The duo’s exploration of furniture began in 2010, when they moved into a Los Angeles apartment in a building that had “like 300 oddly shaped stairs,” as Johanson recalls over Zoom from the couple’s living room, “and we didn’t feel like lugging furniture up there.” Instead, Johanson, 53, who had fabricated a chair out of discarded seating elements for a Deitch Projects show a couple of years earlier, began collecting odd pieces of wood and broken furniture segments that he found around the city, while Jackson, 49, enrolled in an industrial sewing class at L.A. Trade Tech, a community college, to learn pattern making and sewing. Together, they created an entire home’s worth of functional art objects — and gained a new perspective on their individual practices. “Before that, we were making things that weren’t meant to be touched and that were getting sent away,” Johanson explains. “To make objects meant to hold our bodies felt like flipping some kind of scarcity switch.”

The pieces, all one-of-a-kind, are as sculptural as they are functional, with a levity and poetry of detail that sets them apart from the category of collectible design. Johanson’s blocky wood structures leave imperfections and construction techniques exposed as they play with asymmetry and negative space, like Brutalist forms viewed through a kaleidoscope; and Jackson’s cushions, which are covered in colorful abstract forms, lend an inviting tactility. Not long after they began experimenting, Altman Siegel Gallery asked the couple to make seating and tables for a fair booth. Someone from the Hammer Museum in Los Angeles saw the display and promptly requested a set of sofas for a visitors’ lounge area; eight years later, they’re still in use. The couple have also created group-show installations and collector commissions (Jeffrey Deitch has living room chairs and benches of theirs) and were even enlisted to build out the Warby Parker store in L.A.’s Silver Lake neighborhood, a project that Johanson is perfectly happy to discuss. “There is no ‘cool’ and ‘lame,’” he says. “They were great. We like to work. It’s fun.” The duo have fully outfitted subsequent spaces they’ve lived in since that first experiment, too, and are now at work restoring and furnishing a getaway cabin, chock-full of irregular built-ins, in the Santa Monica Mountains.
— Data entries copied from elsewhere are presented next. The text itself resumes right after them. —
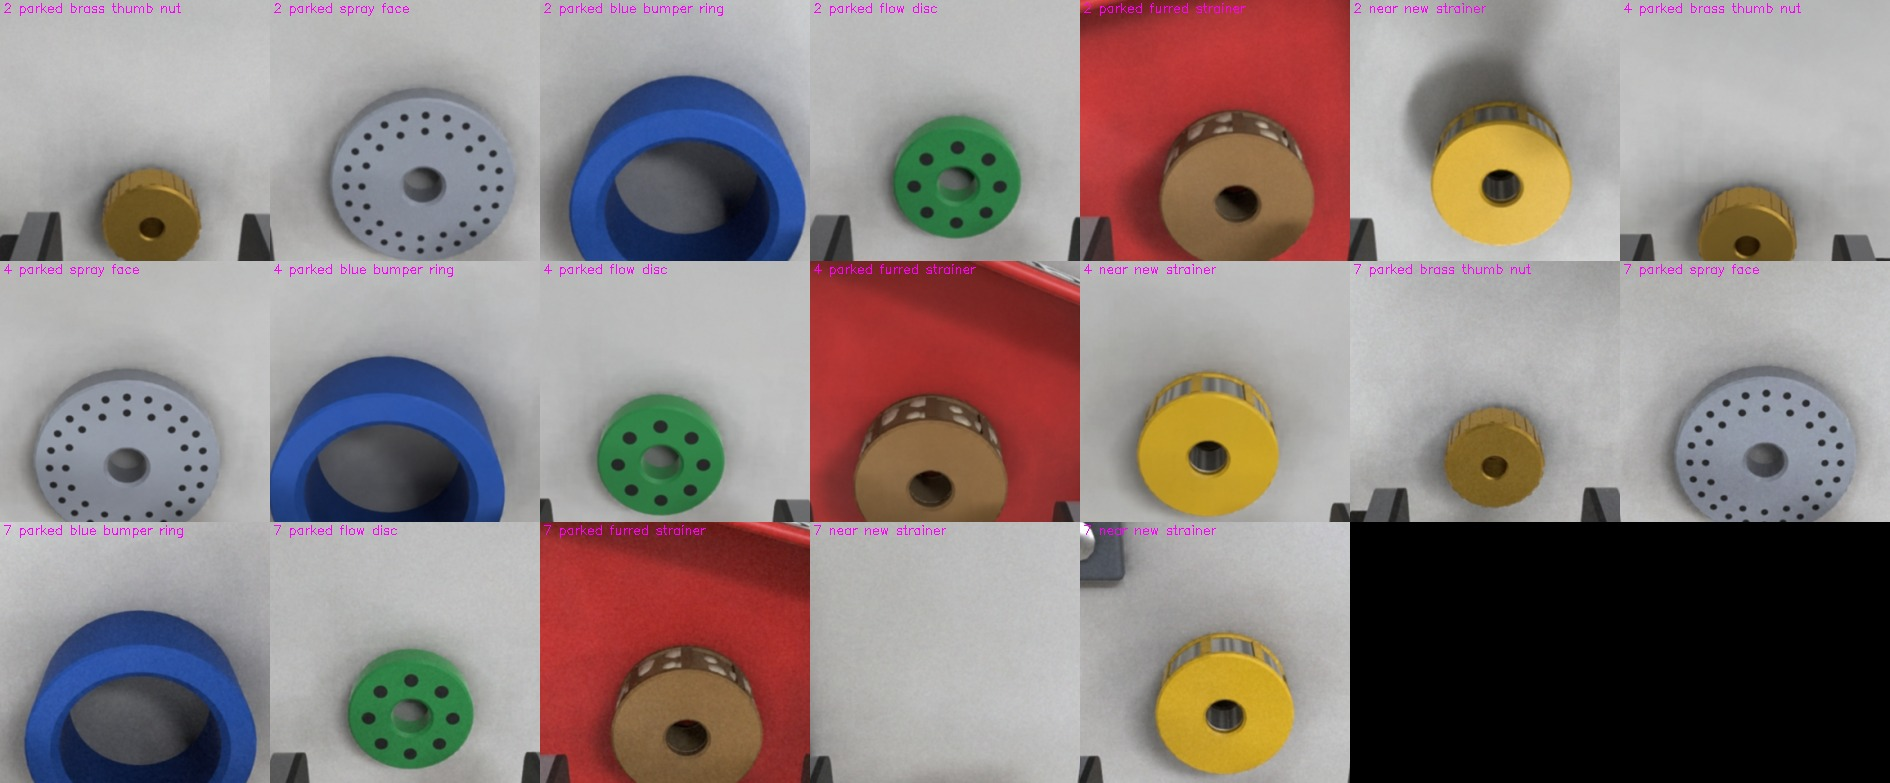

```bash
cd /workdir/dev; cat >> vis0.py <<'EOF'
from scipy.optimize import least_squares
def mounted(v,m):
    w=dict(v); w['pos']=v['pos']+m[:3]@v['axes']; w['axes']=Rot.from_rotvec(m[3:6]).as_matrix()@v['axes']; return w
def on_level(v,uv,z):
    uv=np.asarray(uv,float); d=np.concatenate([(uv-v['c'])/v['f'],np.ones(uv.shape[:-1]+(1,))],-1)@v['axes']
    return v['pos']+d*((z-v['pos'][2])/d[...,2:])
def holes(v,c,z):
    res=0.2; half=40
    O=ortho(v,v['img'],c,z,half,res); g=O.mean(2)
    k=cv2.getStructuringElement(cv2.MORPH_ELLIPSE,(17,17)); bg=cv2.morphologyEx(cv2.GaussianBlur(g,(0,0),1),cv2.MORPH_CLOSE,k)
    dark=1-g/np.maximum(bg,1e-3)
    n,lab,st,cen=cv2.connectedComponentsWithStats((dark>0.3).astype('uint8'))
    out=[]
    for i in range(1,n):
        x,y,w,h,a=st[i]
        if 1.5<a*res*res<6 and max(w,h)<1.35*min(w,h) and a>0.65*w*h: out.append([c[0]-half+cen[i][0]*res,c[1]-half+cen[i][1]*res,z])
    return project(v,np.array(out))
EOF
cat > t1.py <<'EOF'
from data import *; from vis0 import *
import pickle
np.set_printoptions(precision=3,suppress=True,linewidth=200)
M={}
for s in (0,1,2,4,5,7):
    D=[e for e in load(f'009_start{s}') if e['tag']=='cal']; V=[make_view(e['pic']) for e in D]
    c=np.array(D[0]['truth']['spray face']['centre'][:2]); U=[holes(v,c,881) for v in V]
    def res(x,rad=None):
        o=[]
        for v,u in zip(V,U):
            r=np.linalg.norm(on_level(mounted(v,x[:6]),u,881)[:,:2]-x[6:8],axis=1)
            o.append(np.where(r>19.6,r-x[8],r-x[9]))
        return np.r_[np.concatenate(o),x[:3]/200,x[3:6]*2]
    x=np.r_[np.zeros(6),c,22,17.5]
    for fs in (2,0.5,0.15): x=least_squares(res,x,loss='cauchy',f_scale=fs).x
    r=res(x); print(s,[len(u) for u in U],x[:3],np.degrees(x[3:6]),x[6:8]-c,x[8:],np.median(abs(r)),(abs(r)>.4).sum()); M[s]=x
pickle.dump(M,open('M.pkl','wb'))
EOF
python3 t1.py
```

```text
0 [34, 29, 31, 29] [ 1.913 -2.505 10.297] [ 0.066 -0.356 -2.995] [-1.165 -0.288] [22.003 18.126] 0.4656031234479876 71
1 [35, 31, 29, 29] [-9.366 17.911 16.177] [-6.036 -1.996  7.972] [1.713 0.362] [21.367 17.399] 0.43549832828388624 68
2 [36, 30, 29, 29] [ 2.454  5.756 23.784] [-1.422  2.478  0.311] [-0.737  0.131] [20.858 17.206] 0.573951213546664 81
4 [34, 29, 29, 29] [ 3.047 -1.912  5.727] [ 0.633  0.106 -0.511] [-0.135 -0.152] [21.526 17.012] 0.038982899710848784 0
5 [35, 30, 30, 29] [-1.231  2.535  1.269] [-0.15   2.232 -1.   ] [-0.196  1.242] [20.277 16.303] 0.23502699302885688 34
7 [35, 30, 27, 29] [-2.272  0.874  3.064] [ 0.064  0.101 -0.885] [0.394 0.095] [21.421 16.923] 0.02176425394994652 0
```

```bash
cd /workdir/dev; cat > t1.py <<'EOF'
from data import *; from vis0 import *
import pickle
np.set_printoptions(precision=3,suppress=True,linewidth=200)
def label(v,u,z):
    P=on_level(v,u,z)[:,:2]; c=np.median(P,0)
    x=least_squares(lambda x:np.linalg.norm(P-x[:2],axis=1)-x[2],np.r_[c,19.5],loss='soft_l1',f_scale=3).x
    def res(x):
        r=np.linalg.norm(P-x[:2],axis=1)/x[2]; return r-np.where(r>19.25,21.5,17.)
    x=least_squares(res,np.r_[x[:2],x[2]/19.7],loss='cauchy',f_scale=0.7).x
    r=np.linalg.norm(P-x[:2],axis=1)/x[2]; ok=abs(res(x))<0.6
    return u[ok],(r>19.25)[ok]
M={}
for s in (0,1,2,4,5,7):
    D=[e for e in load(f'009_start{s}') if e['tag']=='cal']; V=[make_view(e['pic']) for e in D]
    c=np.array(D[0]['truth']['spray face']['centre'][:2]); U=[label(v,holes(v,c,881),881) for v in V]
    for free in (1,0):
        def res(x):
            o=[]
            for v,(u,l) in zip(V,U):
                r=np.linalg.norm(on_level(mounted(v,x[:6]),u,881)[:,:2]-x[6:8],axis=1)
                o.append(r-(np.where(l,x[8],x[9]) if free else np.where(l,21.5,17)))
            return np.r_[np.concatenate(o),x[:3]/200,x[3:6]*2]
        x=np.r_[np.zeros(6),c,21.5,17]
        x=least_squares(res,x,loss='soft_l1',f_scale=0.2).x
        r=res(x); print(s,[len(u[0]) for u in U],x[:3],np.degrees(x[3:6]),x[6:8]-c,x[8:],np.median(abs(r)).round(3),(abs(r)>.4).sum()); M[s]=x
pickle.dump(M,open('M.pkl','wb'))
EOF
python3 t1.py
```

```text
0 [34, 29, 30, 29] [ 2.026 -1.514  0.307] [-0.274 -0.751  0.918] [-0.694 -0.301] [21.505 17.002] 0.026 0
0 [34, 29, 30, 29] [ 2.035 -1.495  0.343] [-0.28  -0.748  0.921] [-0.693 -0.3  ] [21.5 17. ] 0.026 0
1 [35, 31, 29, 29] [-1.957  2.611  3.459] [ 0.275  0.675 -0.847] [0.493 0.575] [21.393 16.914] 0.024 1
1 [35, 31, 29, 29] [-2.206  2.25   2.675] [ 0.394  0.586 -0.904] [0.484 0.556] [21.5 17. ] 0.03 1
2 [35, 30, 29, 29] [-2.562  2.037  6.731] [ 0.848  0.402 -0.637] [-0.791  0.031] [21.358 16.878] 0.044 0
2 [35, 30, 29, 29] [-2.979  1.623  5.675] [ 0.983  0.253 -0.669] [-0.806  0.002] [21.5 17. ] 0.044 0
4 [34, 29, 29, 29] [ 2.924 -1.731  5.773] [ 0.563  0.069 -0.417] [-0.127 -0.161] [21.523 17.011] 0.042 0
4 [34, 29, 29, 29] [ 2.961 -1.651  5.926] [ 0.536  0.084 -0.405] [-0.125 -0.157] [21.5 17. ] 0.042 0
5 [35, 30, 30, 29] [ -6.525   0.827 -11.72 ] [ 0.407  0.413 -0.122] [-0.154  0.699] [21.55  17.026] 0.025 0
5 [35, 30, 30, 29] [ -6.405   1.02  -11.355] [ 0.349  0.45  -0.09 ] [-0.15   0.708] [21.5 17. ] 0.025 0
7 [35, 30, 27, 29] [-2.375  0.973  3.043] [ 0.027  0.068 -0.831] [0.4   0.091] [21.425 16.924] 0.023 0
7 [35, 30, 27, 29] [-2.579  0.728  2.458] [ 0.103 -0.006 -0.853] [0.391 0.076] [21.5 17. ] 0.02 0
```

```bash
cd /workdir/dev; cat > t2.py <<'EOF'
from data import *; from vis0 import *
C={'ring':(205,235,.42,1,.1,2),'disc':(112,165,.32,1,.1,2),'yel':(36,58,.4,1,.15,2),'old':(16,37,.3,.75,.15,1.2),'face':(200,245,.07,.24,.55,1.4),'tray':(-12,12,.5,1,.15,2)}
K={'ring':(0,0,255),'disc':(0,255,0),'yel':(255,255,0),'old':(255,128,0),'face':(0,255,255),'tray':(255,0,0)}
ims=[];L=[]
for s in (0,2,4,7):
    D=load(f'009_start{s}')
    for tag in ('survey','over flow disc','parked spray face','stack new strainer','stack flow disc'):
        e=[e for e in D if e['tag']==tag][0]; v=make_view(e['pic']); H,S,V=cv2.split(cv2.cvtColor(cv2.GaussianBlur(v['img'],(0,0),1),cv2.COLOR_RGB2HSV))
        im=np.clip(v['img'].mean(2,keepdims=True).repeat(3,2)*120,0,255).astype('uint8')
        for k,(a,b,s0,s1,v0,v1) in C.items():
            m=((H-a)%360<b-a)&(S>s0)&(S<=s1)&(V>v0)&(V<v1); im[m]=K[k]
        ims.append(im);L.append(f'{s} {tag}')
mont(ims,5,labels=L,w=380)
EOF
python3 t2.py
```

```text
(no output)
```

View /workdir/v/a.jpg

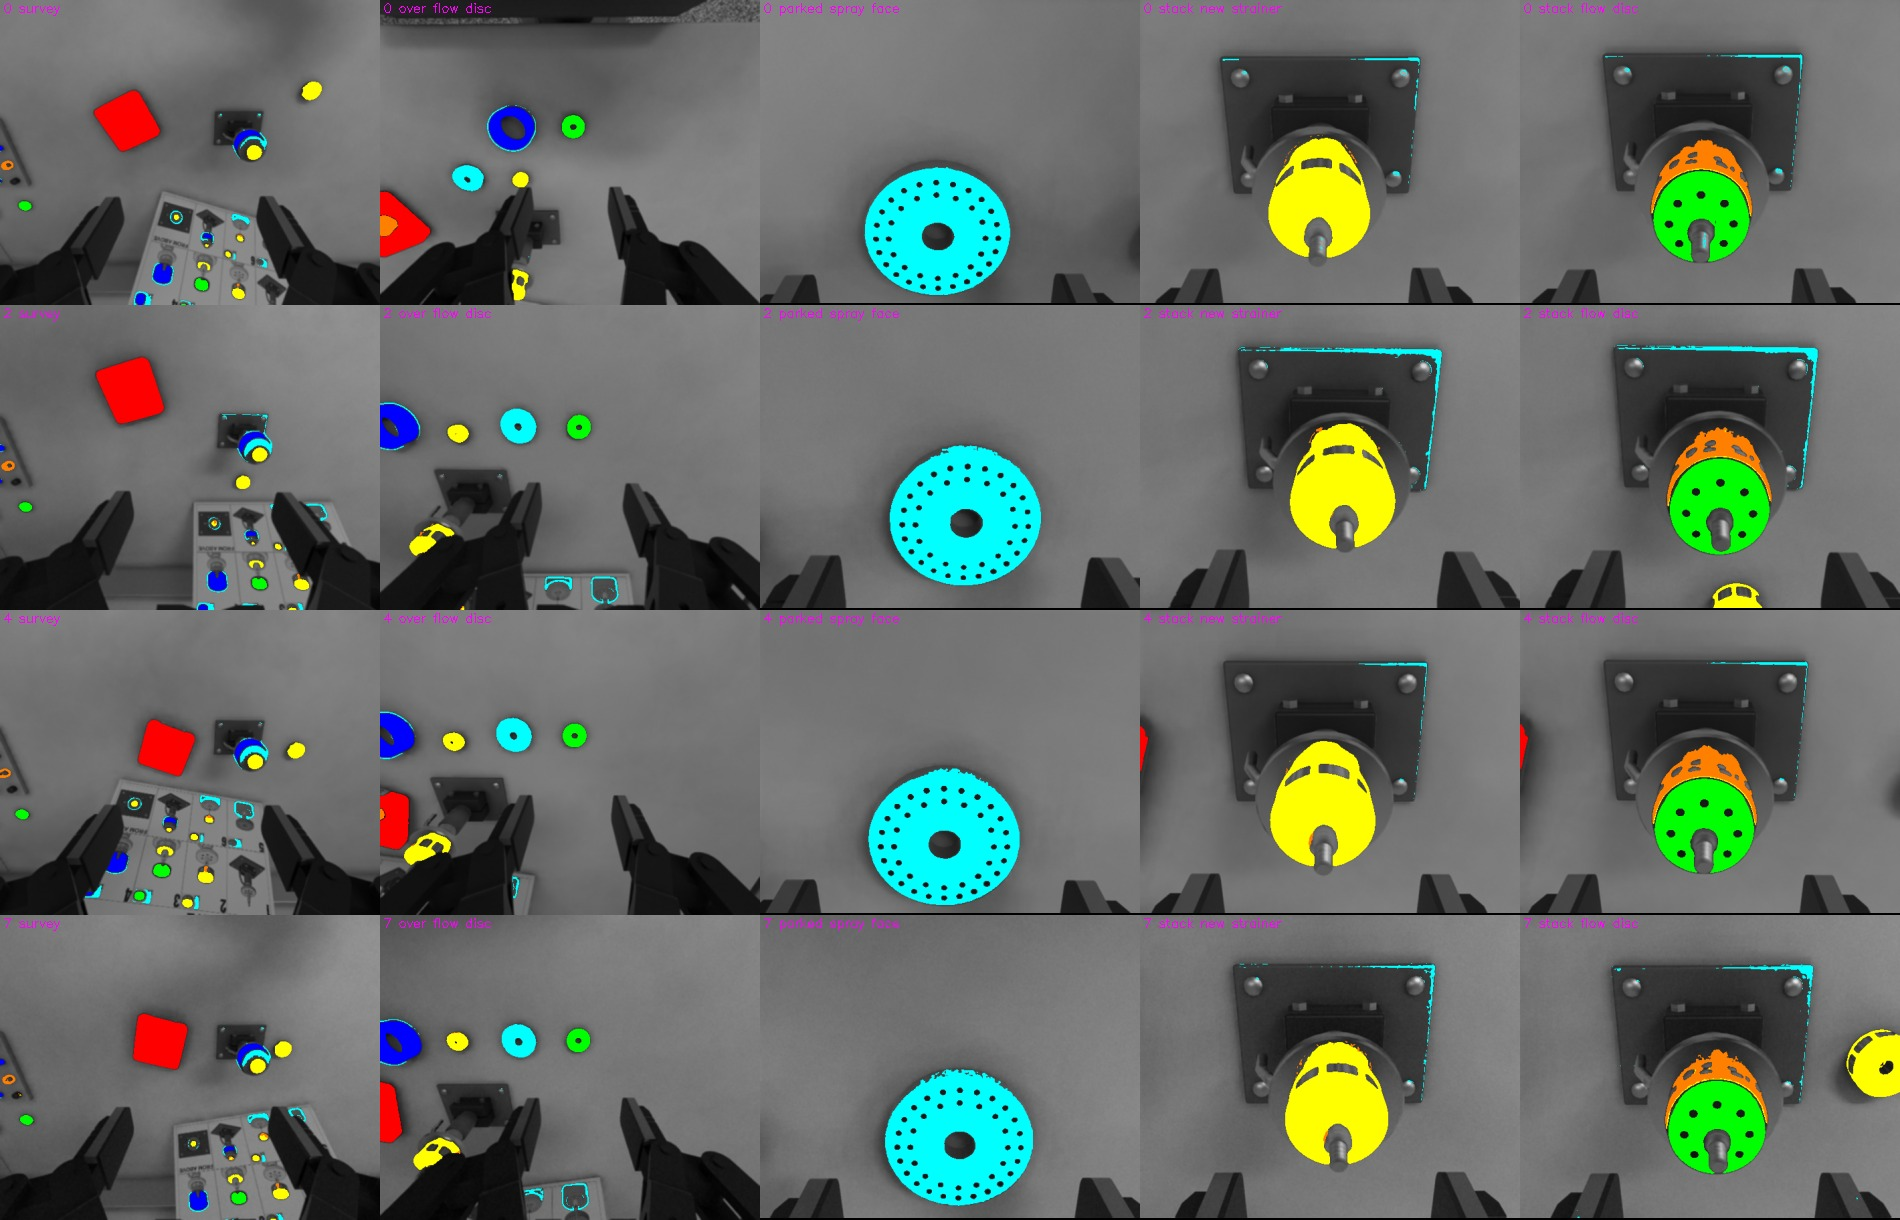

Their collaborative efforts make good use of their relationship skills: Each object takes shape one detail and one compromise at a time. Jackson sources high-end textiles and nontoxic latex foam to balance out the raw fundaments of each structure (“the ugliest pieces of wood I can find,” Johanson says with a laugh). “Sometimes I’ll want the table legs to be tapered, or he will want the cushion to be a flatter form,” Jackson explains. “But we stay pretty in tandem for the whole process.” The rest of the time, Johanson paints in the Portland house’s basement while Jackson develops her own pieces in the garage, or at her studio at her father’s house 10 blocks away. “We do need some separation because of big and small energies and moon and sun energies, negotiating all of that,” she says. “But we like to be together.”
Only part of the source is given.